Pockets of advanced ingenuity did exist, like Mysk and his people. “Someone from three thousand years ago would have the same intelligence as present-day humans. What he or she would lack would be a body of knowledge to build upon. There is a natural evolution to advancement. Certain systems have to come first. It would be like trying to invent the automobile before the wheel,” he explained.
Having met humans and Kevanne, in particular, their intelligence had impressed him, and he’d been a Terranophile for a long time, admiring the genetic diversity that had evolved without much scientific tinkering. Recently, they had started to engage in genetic manipulation, and if he could, he would have warned them to proceed with caution. There was a lesson in one of their old legends about letting the genie out of the bottle. Once you let him out, you couldn’t put him back in.
Next, he led her to the bridge. Wide windows spanned a semicircle over the control panels, allowing a view to the outside. There were eight crew stations, including the captain’s position, navigator, and engineering.
“It’s much bigger than I would have expected,” Kevanne said.
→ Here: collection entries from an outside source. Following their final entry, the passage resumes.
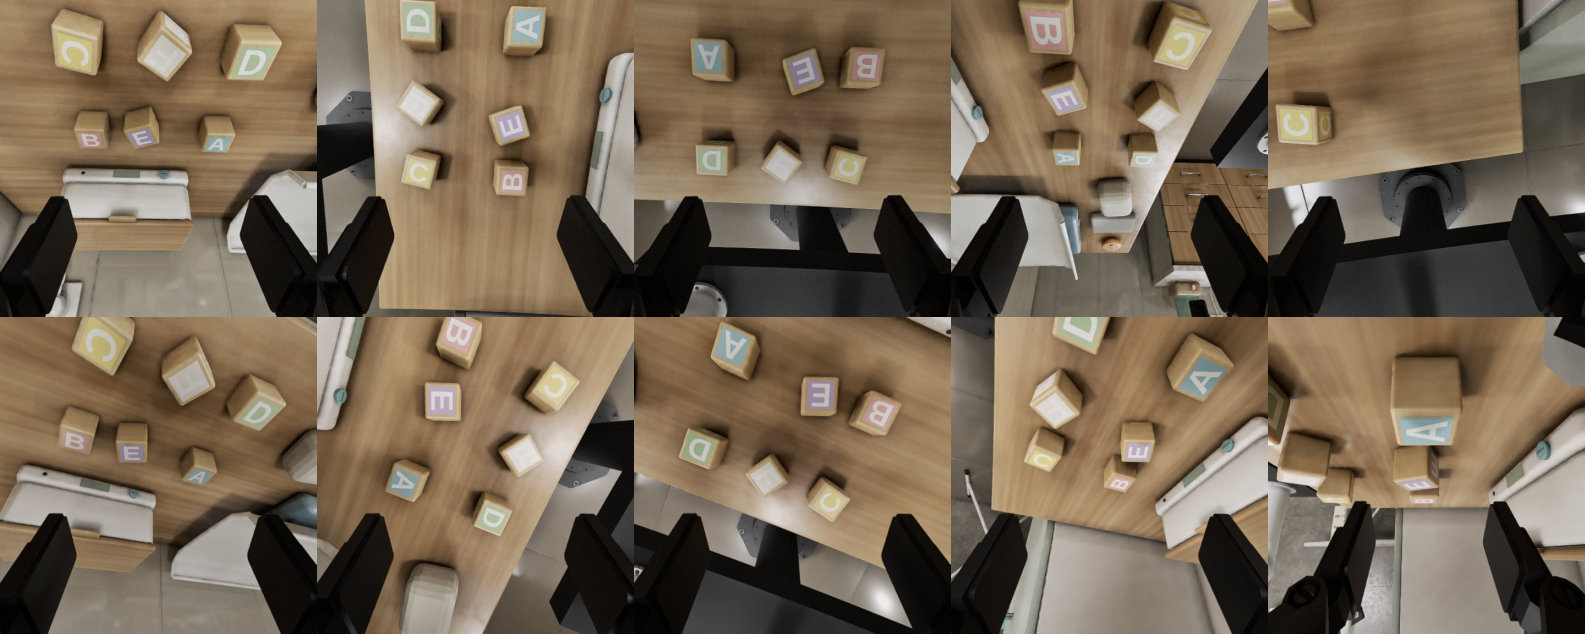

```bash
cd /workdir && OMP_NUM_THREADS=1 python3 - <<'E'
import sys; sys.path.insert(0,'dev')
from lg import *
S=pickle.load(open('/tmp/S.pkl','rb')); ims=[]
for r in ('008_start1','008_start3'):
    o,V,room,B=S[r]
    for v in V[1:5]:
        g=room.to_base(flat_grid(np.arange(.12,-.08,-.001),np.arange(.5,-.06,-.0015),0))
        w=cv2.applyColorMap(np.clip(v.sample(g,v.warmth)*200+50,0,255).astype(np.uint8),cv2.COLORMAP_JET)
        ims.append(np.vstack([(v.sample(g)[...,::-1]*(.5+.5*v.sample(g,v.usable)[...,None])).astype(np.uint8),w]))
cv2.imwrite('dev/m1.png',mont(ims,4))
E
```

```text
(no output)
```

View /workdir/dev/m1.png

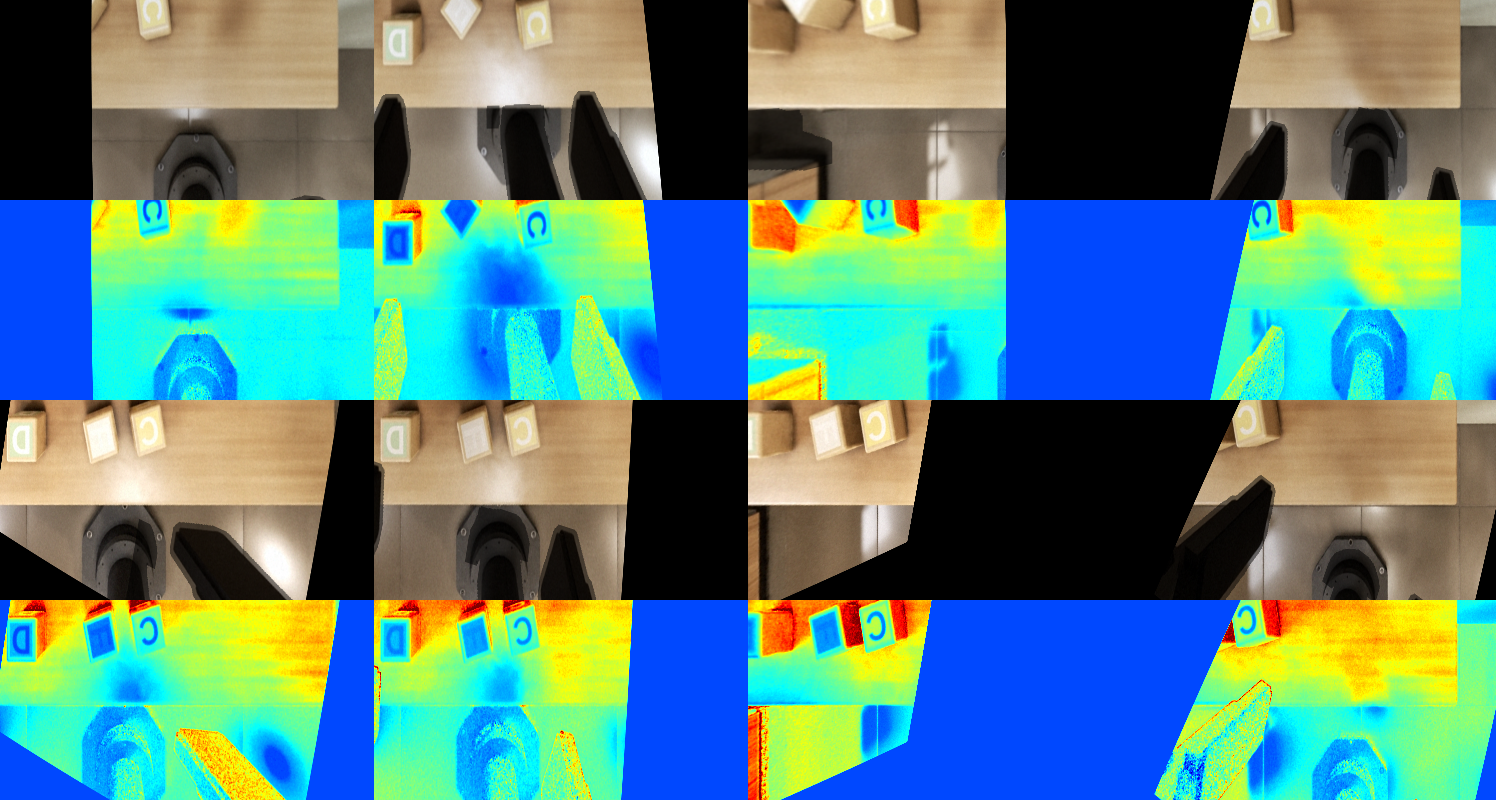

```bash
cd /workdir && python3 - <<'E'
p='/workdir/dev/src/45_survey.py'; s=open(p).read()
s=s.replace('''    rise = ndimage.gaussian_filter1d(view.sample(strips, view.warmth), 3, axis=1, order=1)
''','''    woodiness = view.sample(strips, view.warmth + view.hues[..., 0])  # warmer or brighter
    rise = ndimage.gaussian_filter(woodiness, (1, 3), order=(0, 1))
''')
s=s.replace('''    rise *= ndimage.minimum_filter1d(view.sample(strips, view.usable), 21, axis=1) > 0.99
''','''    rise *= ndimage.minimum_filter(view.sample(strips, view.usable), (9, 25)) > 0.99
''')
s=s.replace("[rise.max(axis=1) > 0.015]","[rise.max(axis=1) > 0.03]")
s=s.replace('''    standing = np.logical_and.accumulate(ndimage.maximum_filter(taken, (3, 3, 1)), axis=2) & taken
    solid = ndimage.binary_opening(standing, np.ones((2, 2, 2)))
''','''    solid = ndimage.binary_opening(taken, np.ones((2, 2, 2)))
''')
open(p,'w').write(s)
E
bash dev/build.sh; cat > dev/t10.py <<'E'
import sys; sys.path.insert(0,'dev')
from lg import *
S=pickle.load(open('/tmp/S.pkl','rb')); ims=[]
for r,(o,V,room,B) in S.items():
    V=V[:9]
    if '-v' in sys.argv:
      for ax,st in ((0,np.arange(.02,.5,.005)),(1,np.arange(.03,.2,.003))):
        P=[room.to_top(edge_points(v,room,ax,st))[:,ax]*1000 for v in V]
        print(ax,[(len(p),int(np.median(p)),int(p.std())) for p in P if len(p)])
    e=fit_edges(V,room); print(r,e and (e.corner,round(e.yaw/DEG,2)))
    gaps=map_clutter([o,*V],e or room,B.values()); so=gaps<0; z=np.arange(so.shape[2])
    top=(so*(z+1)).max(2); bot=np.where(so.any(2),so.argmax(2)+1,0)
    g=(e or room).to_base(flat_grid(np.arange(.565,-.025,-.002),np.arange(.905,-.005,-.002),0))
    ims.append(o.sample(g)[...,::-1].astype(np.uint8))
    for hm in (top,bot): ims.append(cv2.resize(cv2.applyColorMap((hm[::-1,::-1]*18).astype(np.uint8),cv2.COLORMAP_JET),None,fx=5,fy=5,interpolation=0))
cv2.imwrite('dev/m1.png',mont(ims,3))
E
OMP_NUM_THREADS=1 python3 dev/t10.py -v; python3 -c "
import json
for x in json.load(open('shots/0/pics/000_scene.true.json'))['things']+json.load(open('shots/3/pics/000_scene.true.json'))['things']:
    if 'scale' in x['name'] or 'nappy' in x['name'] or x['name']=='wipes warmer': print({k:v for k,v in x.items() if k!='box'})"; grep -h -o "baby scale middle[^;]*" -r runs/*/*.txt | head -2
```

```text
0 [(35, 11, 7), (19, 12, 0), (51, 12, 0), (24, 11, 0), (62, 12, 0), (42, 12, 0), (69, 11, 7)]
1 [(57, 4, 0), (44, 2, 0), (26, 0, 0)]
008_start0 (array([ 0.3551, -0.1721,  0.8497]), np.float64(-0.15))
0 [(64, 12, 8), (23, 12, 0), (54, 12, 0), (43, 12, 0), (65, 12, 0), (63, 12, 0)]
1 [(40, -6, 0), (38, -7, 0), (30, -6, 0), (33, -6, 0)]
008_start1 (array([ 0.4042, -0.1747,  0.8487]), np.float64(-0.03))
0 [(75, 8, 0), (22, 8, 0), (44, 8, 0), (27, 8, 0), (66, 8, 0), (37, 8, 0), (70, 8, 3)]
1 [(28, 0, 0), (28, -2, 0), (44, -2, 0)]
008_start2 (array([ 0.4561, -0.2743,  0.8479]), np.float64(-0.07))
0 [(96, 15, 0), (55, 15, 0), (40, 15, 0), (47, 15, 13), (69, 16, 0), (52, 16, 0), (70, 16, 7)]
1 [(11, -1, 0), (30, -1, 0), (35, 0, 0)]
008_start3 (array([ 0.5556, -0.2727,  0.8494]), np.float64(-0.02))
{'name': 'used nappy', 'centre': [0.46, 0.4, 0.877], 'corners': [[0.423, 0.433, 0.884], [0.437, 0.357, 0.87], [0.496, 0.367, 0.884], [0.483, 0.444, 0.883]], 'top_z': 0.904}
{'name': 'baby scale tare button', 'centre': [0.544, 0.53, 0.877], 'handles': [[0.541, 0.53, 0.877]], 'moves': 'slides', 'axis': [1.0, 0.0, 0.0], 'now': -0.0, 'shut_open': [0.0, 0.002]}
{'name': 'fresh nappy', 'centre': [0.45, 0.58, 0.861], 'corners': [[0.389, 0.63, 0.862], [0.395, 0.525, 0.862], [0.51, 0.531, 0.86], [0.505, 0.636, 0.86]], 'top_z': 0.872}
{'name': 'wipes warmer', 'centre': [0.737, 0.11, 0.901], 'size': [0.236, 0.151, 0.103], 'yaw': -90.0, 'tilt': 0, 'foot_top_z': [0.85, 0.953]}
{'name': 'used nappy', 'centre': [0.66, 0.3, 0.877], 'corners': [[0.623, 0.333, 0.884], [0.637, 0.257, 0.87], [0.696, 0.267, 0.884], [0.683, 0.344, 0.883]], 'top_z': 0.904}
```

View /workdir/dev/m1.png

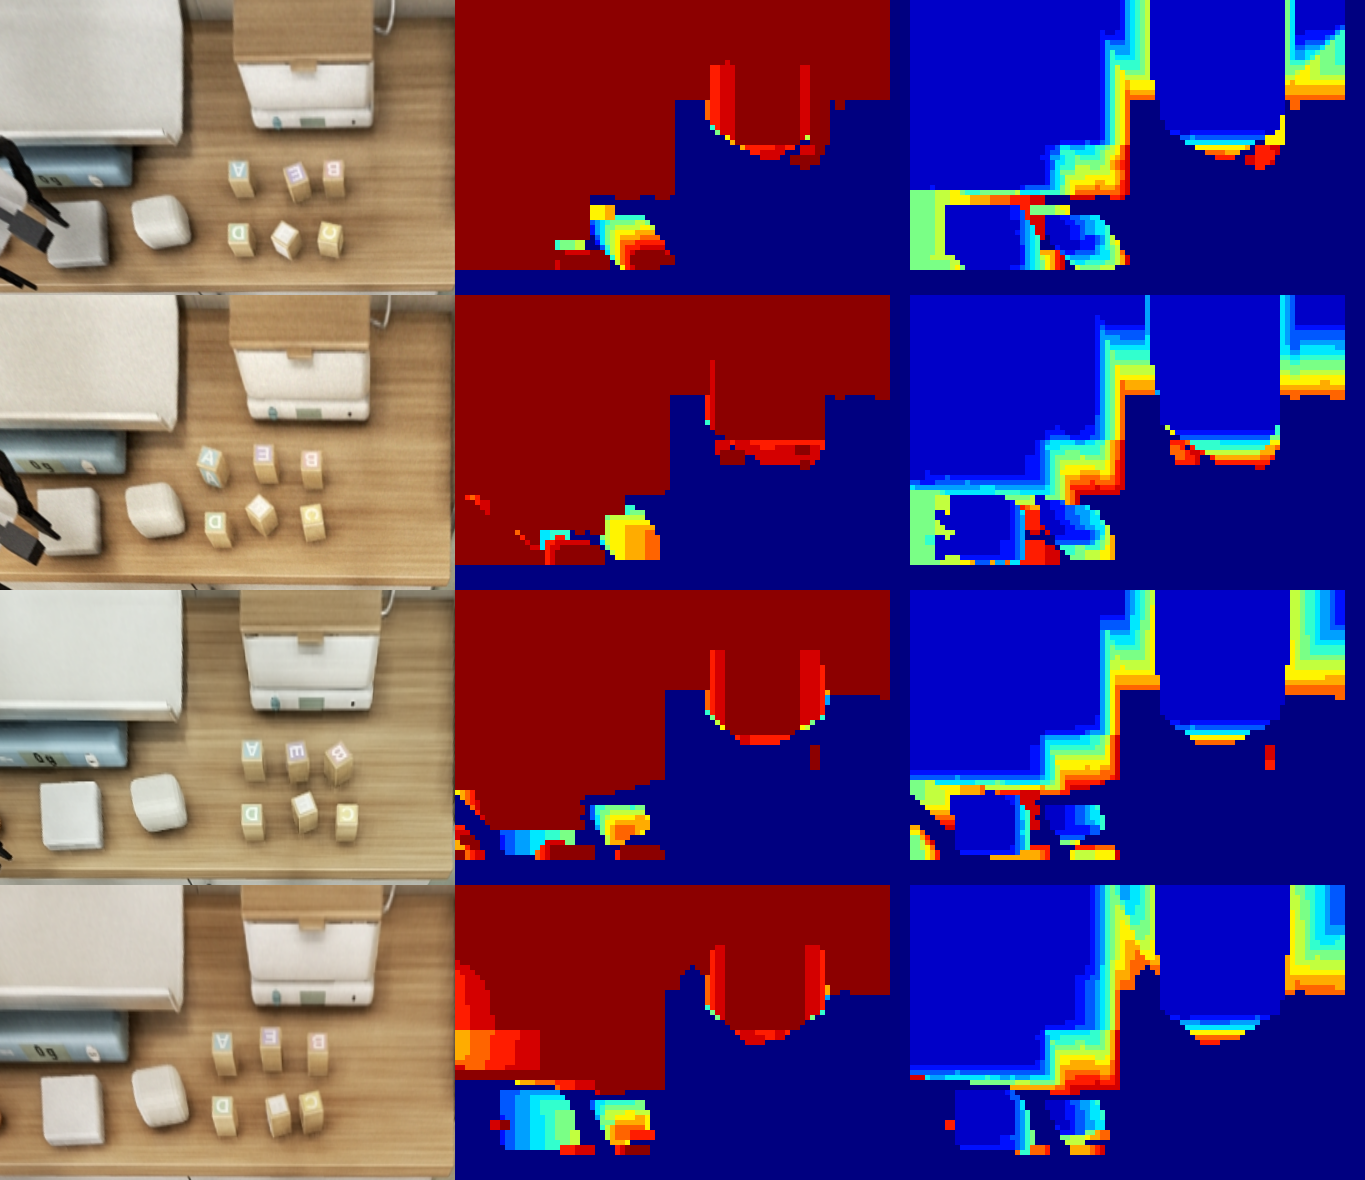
“For safety, redundancies are built into the system. The computer flies the ship, but the captain can override the program. Every function can be performed manually or by computer—and from the bridge or from engineering. This vessel has sleeping berths for thirty but carries only six of us, so, as it happens, all of us can convene on the bridge, which makes it convenient.”
She strode to a screen projecting vid of the woods.
“Live feed from a surveillance drone.” His sweeping arm encompassed the wide viewing windows. “We can see in front of us but not behind. Hence, the drone keeps an eye on things.”
“Won’t your friends mind me being on the ship?”
“Probably,” he admitted. “But you’re worth it.” As a member of the High Council, he’d guarded the consortium’s secrets. As a member of the opposition, he’d kept secrets from the consortium. His whole life had been consumed by secret-keeping. When would it end? He hated he couldn’t be more open with his mate. His loyalties were torn in three directions: his mate, the castaways, and the other ’Topian refugees. Responsibilities couldn’t be ignored, but she made him wish he was a different man in a different time. He might not be able to share everything with her, but he could give her a tour of the ship.
He hugged her, his heart aching from the weight of his dilemma. As he folded her into his arms, he caught a flash on the monitor, then another, before the drone flew off in a different direction. He stiffened.
“What’s wrong?” Kevanne asked.
“Two members of the team have returned. You’re going to get to meet more of my friends,” he said.